DUBAI: La BBC World Service organisera le 10 juin à Marrakech une édition spéciale de son émission de débat international BBC World Questions, centrée sur la place des femmes dans une société en pleine évolution.

À l’heure où une nouvelle génération porte des revendications en faveur du changement, les questions liées aux droits des femmes, à la foi et à la réforme du droit de la famille occupent une place croissante dans le débat public. Cette émission entend donner la parole aux jeunes Marocaines et mettre en lumière leurs aspirations, leurs préoccupations et leur vision de l’avenir.

Animée par le journaliste Jonny Dymond, l’émission réunira un panel de personnalités engagées dans les questions d’égalité et de participation des femmes à la vie publique. Parmi les intervenantes figurent la rappeuse et chanteuse Frizzy, connue pour son implication dans la campagne pour l’égalité des femmes « The Time Has Come », Meryem Redouane, responsable de la section féminine de la Fédération islamique internationale des organisations étudiantes (IIFSO), Kaoutar Rias, étudiante à l’École nationale d’architecture de Tétouan et membre du Conseil national du renouveau étudiant (OREMA), ainsi que Yousra Salhi, créatrice de contenu numérique féministe et militante pour les droits des femmes.

Les discussions porteront notamment sur le mariage des mineures, la polygamie, les règles d’héritage, le harcèlement sexuel, ainsi que les questions de liberté individuelle et de pudeur. Fidèle au format de BBC World Questions, le public présent jouera un rôle central en posant directement ses questions aux intervenantes.

Gwenan Roberts, responsable des commandes éditoriales au BBC World Service, s’est félicitée de la tenue de cette édition à Marrakech. « Nous sommes ravis de venir à Marrakech et impatients d’entendre directement notre panel et notre public sur la manière dont les femmes marocaines perçoivent leur place dans la société et les évolutions culturelles en cours », a-t-elle déclaré.

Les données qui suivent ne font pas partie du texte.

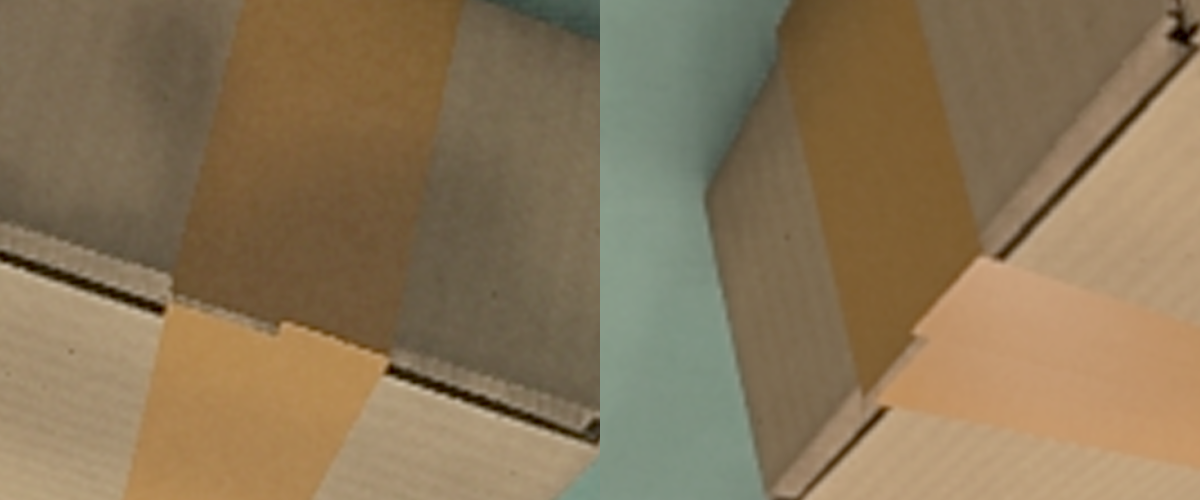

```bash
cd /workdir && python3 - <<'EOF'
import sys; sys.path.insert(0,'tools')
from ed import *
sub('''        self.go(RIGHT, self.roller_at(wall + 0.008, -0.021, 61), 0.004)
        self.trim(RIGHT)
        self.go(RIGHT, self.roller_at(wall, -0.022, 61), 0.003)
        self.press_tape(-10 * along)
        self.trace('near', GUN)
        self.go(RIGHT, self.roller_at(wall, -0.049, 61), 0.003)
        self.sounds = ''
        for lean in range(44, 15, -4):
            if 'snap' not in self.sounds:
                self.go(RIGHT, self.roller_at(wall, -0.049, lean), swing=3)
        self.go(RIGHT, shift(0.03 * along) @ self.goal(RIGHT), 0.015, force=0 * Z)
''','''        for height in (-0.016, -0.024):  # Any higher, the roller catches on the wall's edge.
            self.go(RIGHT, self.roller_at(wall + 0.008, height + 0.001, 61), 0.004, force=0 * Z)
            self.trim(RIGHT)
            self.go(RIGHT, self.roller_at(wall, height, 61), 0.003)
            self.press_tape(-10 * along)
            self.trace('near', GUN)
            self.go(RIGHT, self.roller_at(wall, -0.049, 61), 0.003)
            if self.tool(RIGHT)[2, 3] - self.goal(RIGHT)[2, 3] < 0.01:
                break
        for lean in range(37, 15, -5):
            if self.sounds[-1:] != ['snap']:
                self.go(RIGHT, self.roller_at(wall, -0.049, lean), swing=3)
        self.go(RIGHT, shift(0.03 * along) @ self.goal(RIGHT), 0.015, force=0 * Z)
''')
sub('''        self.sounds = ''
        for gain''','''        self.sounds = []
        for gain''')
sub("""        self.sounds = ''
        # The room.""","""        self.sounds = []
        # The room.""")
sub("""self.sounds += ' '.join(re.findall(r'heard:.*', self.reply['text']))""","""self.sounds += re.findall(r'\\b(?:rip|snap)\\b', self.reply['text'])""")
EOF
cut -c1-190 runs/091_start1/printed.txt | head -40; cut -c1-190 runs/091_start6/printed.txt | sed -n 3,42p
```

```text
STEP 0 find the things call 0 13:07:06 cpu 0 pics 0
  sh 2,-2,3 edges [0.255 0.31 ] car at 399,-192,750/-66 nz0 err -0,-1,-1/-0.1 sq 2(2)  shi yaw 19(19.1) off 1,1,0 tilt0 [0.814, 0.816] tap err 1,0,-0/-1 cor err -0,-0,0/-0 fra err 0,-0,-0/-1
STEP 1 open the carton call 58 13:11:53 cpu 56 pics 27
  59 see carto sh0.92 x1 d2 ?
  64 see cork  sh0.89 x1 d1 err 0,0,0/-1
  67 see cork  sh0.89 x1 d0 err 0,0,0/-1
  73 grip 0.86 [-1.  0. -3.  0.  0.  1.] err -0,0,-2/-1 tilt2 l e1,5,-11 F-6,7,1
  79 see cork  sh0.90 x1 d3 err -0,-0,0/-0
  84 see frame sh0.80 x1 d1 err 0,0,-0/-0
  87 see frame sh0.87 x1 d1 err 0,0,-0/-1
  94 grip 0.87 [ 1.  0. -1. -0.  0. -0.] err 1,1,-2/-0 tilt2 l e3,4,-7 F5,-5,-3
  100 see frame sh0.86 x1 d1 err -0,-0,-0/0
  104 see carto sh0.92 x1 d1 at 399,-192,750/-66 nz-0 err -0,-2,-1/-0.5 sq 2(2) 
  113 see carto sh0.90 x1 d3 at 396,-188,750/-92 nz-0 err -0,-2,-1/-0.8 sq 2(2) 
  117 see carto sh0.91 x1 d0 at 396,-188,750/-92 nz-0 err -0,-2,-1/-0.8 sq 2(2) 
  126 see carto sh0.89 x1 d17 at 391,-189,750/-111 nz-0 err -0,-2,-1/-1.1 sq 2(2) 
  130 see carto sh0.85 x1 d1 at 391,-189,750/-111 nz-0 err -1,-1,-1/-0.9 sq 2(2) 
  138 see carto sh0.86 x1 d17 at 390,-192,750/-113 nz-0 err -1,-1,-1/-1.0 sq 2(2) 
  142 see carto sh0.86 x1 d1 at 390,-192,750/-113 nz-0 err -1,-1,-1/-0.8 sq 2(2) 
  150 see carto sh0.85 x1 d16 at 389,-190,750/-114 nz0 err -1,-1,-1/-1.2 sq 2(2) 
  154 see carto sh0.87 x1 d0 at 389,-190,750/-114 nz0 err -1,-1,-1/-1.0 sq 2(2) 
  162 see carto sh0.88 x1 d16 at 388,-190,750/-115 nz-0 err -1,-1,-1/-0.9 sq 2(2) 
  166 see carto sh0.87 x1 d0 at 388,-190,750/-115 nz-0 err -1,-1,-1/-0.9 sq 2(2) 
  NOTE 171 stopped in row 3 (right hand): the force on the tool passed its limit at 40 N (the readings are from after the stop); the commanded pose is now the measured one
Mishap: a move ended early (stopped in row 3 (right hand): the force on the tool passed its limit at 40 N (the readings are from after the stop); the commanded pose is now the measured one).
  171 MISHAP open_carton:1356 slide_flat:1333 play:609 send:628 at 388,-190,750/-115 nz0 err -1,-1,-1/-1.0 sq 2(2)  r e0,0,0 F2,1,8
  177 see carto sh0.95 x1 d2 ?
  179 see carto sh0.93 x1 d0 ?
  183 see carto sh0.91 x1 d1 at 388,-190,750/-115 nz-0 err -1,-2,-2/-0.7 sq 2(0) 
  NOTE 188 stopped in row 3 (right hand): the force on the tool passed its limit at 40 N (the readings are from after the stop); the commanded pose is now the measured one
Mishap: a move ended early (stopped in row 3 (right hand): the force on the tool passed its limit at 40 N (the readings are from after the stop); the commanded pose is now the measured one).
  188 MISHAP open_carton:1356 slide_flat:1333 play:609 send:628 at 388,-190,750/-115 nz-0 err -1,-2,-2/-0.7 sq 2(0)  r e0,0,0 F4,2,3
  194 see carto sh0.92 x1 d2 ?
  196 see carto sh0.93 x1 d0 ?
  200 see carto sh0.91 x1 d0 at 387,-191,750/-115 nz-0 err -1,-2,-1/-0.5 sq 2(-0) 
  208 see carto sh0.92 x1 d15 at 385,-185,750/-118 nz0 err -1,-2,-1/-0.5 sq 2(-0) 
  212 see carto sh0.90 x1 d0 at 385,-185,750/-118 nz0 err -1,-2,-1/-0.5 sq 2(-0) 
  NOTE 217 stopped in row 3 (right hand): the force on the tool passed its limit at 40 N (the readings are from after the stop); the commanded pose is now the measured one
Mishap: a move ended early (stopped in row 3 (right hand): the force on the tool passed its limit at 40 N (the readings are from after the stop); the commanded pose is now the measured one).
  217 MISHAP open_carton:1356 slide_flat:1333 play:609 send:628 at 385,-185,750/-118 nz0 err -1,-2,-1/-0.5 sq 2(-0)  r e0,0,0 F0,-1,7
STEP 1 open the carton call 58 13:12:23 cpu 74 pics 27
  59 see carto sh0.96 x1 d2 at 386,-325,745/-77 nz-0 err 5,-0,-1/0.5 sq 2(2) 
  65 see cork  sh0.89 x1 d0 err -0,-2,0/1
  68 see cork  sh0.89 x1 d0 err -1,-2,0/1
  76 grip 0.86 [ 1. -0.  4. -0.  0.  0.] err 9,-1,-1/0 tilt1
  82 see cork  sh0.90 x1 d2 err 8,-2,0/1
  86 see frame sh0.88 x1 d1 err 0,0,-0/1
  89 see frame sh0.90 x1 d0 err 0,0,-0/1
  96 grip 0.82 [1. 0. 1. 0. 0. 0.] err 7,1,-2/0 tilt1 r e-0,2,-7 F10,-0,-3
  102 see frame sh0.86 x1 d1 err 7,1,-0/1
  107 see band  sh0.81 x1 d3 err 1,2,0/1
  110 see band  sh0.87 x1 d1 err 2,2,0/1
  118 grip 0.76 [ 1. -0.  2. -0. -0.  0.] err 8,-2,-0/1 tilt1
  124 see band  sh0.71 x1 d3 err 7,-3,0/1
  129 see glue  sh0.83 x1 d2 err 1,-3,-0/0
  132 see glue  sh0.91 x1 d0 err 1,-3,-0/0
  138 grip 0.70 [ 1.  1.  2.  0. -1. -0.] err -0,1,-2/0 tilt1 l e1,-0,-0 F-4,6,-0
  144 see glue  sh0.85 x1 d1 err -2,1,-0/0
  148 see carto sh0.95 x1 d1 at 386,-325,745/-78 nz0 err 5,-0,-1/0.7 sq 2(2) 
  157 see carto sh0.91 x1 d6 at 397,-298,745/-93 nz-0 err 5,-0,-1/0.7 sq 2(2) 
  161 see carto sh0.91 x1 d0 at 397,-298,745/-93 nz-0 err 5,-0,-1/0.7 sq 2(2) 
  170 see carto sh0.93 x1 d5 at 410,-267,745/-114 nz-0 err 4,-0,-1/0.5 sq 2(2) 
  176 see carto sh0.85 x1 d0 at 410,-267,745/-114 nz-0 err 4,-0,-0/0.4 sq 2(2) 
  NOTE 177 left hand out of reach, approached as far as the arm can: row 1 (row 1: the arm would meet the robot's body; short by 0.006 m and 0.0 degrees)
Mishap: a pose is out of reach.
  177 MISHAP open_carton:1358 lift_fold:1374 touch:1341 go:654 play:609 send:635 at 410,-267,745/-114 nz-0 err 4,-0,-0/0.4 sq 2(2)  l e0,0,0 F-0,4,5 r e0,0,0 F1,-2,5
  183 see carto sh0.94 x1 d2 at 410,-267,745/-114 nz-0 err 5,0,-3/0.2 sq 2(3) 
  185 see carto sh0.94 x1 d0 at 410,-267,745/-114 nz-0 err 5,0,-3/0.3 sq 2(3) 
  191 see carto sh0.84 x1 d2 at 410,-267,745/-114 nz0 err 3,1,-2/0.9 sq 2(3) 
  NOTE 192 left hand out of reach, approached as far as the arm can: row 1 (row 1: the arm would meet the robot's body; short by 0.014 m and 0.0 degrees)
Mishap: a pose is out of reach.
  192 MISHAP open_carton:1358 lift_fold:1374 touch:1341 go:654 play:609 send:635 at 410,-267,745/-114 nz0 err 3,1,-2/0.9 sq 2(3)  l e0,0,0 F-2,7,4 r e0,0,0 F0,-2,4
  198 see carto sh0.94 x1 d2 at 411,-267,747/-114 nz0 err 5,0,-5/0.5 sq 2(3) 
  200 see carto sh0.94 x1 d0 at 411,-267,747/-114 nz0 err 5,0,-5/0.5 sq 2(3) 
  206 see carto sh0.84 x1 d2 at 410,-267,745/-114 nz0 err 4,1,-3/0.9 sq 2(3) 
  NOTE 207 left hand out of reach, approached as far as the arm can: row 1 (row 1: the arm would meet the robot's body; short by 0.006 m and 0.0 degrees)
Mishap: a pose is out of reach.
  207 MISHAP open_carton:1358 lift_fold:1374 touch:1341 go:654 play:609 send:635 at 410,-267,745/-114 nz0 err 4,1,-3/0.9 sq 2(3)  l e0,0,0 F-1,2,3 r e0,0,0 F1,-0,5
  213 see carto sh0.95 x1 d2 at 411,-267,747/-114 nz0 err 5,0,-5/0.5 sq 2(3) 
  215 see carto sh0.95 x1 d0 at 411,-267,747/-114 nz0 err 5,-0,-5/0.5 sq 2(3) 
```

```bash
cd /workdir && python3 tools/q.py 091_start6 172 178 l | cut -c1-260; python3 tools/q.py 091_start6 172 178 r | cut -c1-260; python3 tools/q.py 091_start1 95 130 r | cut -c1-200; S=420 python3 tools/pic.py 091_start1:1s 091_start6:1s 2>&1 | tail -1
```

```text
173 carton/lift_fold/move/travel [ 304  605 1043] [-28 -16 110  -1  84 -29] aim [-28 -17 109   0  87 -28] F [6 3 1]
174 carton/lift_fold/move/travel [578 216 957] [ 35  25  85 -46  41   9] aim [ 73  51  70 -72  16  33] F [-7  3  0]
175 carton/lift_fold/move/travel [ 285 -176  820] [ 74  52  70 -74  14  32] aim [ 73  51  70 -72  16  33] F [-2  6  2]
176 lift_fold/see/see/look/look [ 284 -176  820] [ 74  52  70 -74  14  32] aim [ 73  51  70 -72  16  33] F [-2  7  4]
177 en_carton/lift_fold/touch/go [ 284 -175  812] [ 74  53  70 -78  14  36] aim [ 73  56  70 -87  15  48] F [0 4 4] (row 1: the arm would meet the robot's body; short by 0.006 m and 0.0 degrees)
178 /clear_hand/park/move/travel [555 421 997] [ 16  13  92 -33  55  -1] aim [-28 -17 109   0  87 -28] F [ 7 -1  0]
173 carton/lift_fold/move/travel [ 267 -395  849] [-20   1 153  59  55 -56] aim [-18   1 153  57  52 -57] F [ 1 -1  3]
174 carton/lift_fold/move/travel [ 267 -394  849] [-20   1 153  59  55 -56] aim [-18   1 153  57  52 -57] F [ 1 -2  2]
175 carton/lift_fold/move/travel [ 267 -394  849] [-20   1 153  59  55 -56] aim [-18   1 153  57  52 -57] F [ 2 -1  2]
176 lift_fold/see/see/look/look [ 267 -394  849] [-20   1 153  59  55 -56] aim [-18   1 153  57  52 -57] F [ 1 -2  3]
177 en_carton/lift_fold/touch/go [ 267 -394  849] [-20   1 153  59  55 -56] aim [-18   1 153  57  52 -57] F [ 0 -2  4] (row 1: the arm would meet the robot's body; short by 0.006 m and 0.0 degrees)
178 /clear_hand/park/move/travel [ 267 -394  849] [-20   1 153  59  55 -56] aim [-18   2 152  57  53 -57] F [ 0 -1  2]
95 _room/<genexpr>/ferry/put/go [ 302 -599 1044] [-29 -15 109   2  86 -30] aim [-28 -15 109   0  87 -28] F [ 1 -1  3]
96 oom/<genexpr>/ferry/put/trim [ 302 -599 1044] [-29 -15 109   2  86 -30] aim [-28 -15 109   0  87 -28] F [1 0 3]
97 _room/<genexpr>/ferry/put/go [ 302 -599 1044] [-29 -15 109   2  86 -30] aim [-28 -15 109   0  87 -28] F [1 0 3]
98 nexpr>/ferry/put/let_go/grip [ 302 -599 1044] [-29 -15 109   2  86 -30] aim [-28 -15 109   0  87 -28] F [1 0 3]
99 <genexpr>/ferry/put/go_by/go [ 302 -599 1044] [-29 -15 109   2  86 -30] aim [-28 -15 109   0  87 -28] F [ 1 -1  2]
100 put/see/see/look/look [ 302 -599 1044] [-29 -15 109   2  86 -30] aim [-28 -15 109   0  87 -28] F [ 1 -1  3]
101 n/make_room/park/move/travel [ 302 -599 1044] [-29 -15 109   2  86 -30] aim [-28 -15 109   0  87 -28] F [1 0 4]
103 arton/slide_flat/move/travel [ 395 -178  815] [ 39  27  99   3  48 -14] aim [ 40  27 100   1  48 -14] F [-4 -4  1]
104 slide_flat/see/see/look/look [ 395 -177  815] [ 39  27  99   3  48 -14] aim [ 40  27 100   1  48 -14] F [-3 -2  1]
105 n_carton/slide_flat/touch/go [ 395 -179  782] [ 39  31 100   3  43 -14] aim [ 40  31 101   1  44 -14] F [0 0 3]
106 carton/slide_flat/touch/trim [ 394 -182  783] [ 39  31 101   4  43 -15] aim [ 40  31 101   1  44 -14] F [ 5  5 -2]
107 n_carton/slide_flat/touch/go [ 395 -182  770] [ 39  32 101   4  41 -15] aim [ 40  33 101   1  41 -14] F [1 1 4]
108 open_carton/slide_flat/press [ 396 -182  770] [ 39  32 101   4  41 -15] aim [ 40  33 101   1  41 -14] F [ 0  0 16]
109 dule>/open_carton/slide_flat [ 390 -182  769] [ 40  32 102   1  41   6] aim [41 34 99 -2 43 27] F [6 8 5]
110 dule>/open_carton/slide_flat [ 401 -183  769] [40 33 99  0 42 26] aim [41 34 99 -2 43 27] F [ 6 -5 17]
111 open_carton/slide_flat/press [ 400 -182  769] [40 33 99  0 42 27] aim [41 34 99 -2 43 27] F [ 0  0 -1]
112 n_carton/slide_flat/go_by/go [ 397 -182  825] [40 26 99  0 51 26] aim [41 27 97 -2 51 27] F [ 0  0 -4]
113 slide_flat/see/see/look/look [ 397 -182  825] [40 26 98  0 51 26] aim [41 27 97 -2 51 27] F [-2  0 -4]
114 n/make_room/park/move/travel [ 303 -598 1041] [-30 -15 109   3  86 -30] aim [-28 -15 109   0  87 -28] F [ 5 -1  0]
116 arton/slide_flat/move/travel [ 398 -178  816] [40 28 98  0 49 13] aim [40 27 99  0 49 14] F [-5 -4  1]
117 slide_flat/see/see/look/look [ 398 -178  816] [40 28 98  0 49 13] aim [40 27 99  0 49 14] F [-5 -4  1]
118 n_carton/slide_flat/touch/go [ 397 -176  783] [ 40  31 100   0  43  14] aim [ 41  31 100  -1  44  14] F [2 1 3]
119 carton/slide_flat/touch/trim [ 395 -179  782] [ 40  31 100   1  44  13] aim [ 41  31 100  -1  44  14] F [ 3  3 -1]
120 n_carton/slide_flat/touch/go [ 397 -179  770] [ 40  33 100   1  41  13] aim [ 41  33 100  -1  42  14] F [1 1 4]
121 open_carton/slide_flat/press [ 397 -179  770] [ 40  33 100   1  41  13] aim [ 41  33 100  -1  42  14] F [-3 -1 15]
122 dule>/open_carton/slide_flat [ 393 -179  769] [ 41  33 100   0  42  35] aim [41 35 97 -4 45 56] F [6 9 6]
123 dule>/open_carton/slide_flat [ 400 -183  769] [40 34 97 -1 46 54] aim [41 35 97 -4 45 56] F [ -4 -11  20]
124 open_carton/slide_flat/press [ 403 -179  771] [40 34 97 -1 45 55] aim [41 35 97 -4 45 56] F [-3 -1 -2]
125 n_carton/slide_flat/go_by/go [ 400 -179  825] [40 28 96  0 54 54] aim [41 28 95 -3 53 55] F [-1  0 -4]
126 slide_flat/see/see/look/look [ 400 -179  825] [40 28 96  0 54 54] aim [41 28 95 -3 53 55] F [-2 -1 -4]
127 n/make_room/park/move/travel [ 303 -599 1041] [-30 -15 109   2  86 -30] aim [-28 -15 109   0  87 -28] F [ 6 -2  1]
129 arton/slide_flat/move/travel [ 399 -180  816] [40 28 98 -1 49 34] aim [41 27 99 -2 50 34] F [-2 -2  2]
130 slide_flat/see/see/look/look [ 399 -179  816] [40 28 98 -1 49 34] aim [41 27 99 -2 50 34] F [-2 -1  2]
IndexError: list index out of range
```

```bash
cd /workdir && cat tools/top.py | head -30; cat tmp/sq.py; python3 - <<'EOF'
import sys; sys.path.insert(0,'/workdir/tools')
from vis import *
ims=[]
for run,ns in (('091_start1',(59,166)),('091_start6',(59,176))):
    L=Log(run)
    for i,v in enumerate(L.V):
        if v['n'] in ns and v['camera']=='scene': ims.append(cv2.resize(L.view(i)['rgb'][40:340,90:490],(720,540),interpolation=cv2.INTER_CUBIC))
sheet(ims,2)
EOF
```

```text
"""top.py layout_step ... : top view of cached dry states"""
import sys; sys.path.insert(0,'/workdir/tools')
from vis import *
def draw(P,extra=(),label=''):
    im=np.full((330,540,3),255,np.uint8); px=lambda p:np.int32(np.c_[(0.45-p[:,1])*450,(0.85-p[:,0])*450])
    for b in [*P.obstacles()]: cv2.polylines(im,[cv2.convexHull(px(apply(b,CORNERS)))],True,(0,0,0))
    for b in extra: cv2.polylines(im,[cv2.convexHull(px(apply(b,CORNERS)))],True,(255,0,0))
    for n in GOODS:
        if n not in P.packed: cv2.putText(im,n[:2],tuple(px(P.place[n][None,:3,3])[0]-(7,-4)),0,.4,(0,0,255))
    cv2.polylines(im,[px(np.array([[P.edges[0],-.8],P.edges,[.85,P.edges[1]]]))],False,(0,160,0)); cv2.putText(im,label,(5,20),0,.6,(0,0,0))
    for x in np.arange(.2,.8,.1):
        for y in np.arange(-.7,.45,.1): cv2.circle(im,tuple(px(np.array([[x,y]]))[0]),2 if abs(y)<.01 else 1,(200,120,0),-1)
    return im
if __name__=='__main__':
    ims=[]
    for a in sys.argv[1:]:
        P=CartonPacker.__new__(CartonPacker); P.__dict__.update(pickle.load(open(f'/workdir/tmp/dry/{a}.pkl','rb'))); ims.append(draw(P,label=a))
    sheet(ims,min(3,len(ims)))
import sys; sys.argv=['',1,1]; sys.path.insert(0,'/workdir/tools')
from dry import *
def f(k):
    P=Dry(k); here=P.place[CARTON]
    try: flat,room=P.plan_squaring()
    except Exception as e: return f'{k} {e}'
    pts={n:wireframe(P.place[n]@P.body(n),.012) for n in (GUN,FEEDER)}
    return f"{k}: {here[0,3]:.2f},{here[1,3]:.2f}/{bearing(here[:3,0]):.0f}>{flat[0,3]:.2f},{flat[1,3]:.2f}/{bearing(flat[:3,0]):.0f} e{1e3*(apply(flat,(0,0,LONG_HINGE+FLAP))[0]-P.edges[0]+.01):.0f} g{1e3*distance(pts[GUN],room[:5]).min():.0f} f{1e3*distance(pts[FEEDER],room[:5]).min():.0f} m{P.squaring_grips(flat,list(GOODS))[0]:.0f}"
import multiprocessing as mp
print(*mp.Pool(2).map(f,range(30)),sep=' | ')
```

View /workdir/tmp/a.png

L’événement se tiendra au centre Les Étoiles de Jemaa el-Fna à Marrakech et est organisé en partenariat avec BBC News Arabic et la Fondation Ali Zaoua. L’enregistrement sera diffusé à l’échelle mondiale à la radio, à la télévision et sur les plateformes numériques de la BBC.

Pour Gwenan Roberts, rédactrice en chef des commandes à BBC World Service, cette édition représente une occasion unique d’entendre directement les jeunes Marocaines sur leur place dans la société et sur les transformations culturelles qui traversent actuellement le pays.

L’émission sera diffusée pour la première fois sur BBC World Service Radio le 13 juin avant d’être mise à disposition en ligne, sur BBC Sounds et sur les principales plateformes de podcasts. Une version télévisée sera également proposée à partir du 20 juin sur les chaînes et plateformes numériques de la BBC.